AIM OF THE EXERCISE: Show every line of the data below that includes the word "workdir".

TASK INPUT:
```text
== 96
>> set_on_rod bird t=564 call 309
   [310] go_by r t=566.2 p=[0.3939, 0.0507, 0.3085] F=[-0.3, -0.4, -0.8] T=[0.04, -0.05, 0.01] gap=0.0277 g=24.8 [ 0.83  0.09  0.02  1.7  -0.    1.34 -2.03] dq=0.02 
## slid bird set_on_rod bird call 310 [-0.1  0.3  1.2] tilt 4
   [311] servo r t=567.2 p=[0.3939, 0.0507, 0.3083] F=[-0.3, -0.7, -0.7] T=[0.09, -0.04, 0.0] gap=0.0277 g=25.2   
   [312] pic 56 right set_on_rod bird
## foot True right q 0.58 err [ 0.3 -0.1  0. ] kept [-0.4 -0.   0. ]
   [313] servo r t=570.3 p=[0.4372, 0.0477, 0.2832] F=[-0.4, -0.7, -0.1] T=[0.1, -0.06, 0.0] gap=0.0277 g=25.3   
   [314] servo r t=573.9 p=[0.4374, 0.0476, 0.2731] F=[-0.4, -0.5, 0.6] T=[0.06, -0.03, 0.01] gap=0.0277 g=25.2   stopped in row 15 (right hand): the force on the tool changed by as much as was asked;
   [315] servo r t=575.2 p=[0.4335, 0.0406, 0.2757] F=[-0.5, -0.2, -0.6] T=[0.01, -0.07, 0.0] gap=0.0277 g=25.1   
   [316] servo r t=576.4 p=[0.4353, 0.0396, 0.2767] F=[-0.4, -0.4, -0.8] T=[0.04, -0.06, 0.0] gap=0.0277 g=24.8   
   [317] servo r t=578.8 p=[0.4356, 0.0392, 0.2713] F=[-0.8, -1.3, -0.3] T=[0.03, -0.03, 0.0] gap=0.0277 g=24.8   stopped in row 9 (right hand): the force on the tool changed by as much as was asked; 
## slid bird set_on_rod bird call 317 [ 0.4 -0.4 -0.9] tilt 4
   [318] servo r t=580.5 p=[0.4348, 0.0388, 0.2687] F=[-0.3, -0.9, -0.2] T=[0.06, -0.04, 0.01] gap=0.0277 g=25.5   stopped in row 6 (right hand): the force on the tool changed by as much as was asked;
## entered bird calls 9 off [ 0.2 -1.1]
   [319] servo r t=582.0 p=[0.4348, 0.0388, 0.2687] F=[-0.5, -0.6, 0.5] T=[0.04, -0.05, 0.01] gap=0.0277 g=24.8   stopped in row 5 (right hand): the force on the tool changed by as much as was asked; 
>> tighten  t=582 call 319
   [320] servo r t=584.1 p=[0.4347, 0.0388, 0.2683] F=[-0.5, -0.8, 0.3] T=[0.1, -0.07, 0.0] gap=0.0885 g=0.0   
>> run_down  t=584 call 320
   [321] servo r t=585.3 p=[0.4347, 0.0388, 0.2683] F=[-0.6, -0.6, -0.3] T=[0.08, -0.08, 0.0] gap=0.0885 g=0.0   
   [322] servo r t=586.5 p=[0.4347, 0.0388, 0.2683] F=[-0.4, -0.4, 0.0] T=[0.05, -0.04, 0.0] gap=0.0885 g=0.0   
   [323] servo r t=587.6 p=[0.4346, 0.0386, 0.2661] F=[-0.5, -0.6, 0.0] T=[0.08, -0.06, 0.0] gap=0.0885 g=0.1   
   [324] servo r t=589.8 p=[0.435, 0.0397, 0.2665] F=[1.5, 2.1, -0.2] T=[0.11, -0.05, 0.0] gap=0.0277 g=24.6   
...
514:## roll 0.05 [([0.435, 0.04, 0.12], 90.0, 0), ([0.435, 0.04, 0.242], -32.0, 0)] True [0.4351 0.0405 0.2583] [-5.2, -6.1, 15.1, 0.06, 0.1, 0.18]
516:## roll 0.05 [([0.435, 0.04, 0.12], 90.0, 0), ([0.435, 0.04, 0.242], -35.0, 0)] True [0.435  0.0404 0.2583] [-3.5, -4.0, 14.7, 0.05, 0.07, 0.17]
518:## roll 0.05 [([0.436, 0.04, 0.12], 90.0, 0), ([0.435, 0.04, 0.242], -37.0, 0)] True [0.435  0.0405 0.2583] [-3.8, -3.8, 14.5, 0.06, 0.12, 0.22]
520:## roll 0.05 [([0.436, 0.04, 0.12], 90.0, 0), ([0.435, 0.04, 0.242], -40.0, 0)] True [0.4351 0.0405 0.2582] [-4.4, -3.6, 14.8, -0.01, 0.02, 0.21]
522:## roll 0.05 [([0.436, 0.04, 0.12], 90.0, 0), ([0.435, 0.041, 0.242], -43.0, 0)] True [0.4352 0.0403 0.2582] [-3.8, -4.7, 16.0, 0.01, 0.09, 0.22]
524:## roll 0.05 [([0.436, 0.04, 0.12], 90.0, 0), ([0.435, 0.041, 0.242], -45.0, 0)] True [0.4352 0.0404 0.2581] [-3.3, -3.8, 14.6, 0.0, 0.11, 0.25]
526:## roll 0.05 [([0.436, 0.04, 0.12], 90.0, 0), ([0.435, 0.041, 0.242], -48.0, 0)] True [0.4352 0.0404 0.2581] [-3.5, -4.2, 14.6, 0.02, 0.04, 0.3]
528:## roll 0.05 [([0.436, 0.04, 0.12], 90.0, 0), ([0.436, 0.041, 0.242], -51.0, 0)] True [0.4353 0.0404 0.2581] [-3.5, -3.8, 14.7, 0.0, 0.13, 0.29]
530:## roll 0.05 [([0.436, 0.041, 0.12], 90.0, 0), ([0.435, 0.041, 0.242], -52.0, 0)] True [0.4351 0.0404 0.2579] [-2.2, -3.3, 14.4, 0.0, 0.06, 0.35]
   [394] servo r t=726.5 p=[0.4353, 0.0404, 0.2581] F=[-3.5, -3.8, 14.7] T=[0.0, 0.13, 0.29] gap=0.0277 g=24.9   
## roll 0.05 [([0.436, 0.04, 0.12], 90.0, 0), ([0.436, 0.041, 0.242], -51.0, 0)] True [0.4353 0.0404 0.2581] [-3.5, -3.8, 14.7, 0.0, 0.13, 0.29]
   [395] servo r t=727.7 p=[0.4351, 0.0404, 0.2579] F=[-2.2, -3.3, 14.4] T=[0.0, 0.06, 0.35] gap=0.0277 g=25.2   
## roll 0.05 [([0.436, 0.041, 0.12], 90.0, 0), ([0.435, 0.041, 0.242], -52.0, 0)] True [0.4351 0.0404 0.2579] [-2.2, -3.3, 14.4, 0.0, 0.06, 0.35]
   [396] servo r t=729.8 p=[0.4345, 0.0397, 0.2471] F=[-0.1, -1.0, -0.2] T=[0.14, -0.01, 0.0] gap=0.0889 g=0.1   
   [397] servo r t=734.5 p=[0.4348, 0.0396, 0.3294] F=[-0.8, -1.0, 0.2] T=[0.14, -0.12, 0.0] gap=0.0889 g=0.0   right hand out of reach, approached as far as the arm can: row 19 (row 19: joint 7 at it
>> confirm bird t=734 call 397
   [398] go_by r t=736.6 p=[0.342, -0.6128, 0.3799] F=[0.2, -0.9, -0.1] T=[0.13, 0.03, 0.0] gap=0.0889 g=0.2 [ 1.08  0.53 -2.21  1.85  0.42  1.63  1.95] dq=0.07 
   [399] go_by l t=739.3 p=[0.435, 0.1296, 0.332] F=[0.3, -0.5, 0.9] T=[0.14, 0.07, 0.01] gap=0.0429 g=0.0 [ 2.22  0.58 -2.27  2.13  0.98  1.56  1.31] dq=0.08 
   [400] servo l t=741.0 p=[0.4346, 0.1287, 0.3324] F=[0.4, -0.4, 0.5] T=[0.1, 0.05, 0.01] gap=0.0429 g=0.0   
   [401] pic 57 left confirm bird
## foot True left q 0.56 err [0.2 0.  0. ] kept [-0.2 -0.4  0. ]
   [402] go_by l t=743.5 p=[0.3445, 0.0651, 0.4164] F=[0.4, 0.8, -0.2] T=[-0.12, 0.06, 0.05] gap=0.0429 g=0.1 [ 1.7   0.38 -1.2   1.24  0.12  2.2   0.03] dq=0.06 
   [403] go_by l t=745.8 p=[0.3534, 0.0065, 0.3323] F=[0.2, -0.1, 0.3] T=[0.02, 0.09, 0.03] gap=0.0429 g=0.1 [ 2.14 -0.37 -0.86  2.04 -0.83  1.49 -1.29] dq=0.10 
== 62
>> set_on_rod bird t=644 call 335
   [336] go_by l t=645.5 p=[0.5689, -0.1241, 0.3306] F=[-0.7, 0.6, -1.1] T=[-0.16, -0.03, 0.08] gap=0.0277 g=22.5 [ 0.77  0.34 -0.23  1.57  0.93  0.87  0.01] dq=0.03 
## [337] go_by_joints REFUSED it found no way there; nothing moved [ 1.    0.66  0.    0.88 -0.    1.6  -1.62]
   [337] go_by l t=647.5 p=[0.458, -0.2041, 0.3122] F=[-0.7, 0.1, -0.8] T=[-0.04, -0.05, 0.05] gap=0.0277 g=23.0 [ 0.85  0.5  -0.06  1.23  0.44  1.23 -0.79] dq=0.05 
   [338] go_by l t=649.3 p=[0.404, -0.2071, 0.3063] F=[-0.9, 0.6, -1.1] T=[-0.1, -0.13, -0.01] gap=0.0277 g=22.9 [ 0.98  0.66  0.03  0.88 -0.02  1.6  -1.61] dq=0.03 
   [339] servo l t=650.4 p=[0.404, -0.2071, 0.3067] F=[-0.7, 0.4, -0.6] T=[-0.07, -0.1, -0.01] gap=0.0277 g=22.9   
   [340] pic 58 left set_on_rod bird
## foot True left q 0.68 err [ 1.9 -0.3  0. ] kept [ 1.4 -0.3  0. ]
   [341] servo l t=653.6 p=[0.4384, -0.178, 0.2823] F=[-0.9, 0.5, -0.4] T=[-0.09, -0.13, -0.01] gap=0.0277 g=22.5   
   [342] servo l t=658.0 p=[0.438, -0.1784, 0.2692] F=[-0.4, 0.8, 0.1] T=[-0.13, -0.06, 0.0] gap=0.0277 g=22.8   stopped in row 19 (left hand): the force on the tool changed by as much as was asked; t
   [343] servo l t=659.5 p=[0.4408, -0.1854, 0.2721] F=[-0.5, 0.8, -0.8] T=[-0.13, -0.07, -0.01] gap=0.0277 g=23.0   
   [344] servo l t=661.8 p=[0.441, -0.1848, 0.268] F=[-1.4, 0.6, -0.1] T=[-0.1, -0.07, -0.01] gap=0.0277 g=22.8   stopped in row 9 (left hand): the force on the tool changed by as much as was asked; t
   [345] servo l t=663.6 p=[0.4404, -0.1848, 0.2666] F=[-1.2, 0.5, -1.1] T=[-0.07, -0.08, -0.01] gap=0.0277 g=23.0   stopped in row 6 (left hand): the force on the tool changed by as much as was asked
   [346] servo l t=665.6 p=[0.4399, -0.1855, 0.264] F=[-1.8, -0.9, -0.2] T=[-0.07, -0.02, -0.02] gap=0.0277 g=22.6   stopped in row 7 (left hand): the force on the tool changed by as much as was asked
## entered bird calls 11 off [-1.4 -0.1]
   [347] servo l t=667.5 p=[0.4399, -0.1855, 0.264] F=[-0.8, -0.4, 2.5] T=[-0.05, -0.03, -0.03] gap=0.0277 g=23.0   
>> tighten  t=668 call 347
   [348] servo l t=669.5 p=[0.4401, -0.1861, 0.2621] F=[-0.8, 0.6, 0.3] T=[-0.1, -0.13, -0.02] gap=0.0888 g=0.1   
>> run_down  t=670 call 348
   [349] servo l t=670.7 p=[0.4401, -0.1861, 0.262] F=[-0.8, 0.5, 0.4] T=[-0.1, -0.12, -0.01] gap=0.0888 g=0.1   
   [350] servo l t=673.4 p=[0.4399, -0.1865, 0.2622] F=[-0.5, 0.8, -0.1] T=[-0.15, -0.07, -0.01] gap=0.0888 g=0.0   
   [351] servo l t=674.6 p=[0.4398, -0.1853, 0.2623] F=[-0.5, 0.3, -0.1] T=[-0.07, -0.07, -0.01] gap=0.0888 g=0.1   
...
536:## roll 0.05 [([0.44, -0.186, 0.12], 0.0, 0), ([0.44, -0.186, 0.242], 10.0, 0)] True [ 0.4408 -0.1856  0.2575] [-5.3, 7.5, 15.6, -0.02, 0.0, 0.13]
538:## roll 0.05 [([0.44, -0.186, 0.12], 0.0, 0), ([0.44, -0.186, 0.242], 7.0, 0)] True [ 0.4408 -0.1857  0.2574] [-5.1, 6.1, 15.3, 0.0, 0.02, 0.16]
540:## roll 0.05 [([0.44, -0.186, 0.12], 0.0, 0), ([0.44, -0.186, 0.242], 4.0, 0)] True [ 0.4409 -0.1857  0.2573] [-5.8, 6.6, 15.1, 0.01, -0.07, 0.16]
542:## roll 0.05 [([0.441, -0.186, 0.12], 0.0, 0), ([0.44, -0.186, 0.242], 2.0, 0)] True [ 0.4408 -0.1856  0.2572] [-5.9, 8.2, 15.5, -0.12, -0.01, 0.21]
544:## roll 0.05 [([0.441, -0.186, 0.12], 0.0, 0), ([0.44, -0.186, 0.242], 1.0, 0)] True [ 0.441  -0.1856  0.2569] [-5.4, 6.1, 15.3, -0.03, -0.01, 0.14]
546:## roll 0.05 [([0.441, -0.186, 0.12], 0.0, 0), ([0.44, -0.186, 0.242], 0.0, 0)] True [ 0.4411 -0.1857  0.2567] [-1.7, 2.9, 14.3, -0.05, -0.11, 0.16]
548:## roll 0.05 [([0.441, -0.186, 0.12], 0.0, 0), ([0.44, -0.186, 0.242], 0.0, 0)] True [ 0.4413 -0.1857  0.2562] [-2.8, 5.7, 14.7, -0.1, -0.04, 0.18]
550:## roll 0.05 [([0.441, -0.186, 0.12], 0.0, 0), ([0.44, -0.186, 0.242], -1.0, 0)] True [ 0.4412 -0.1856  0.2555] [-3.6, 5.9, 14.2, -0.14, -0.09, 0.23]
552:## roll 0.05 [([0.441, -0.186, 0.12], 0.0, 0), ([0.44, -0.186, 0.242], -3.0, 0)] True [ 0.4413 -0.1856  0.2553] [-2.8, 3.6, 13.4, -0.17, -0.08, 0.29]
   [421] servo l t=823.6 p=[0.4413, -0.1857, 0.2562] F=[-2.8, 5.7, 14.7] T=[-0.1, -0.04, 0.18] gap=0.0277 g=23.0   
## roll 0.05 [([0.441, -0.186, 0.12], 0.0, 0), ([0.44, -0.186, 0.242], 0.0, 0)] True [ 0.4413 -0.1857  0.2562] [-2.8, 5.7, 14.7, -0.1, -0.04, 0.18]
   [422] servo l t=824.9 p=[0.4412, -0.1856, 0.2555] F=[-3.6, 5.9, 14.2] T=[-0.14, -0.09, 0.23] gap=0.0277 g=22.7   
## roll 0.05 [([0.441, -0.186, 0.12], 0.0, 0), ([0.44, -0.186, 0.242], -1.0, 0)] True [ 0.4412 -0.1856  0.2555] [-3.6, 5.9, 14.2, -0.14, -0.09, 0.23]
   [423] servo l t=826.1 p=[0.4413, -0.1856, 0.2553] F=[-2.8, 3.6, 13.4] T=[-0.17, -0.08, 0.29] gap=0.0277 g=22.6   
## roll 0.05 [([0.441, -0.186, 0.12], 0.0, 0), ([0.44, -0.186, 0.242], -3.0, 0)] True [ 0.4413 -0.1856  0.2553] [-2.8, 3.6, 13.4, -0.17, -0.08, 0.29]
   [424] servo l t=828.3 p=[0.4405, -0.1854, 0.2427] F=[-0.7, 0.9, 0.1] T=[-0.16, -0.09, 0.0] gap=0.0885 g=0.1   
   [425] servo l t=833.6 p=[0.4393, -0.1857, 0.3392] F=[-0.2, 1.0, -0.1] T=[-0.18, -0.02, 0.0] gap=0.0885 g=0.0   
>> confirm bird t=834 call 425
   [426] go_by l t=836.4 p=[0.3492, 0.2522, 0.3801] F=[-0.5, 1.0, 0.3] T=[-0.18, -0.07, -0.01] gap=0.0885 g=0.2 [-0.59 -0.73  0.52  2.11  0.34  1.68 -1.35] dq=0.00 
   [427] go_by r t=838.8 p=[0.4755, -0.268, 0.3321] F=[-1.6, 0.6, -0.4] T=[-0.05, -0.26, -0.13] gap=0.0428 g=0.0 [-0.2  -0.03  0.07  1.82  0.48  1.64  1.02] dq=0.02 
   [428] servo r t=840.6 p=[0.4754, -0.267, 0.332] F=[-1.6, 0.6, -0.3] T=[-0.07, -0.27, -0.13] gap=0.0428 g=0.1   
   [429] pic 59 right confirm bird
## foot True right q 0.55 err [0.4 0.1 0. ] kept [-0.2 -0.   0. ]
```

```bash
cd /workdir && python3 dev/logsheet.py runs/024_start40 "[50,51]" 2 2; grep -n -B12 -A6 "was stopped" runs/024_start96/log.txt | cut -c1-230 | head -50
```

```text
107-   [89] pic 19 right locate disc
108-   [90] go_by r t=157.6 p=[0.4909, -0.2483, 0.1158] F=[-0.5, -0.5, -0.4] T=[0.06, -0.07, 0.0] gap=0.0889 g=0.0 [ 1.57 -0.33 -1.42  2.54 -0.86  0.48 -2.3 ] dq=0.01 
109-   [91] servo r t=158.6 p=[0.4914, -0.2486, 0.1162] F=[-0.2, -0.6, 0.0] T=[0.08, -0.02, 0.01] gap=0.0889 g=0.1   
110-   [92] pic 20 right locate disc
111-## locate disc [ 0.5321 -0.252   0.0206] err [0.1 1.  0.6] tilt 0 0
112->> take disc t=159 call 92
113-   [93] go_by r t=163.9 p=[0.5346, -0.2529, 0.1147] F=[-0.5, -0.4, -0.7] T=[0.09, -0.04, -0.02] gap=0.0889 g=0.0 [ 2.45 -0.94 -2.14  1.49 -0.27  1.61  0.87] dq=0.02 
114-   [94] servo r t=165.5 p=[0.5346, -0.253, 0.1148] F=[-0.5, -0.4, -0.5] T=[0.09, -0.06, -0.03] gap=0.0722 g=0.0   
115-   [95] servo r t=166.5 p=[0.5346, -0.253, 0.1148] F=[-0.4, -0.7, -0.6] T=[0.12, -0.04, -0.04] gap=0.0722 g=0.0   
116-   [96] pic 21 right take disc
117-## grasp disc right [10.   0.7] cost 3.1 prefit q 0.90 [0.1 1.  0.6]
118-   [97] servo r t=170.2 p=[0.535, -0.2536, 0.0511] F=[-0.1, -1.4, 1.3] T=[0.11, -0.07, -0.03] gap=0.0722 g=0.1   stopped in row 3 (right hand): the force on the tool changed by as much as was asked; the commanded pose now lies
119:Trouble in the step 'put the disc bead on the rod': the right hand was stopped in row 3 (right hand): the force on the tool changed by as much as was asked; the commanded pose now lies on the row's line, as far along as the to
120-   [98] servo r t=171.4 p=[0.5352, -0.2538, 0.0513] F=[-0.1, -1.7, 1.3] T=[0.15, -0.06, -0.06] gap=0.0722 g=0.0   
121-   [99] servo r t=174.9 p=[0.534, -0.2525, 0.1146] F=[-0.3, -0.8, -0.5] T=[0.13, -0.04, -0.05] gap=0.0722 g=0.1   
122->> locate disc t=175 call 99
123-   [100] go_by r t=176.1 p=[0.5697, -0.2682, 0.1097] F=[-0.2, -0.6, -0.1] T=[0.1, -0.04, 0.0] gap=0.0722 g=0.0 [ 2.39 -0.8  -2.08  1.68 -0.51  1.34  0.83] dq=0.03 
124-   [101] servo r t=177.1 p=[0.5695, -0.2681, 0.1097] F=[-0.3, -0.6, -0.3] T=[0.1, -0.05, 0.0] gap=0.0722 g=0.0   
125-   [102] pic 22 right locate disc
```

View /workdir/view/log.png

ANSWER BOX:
cd /workdir && python3 dev/logsheet.py runs/024_start40 "[50,51]" 2 2; grep -n -B12 -A6 "was stopped" runs/024_start96/log.txt | cut -c1-230 | head -50
View /workdir/view/log.png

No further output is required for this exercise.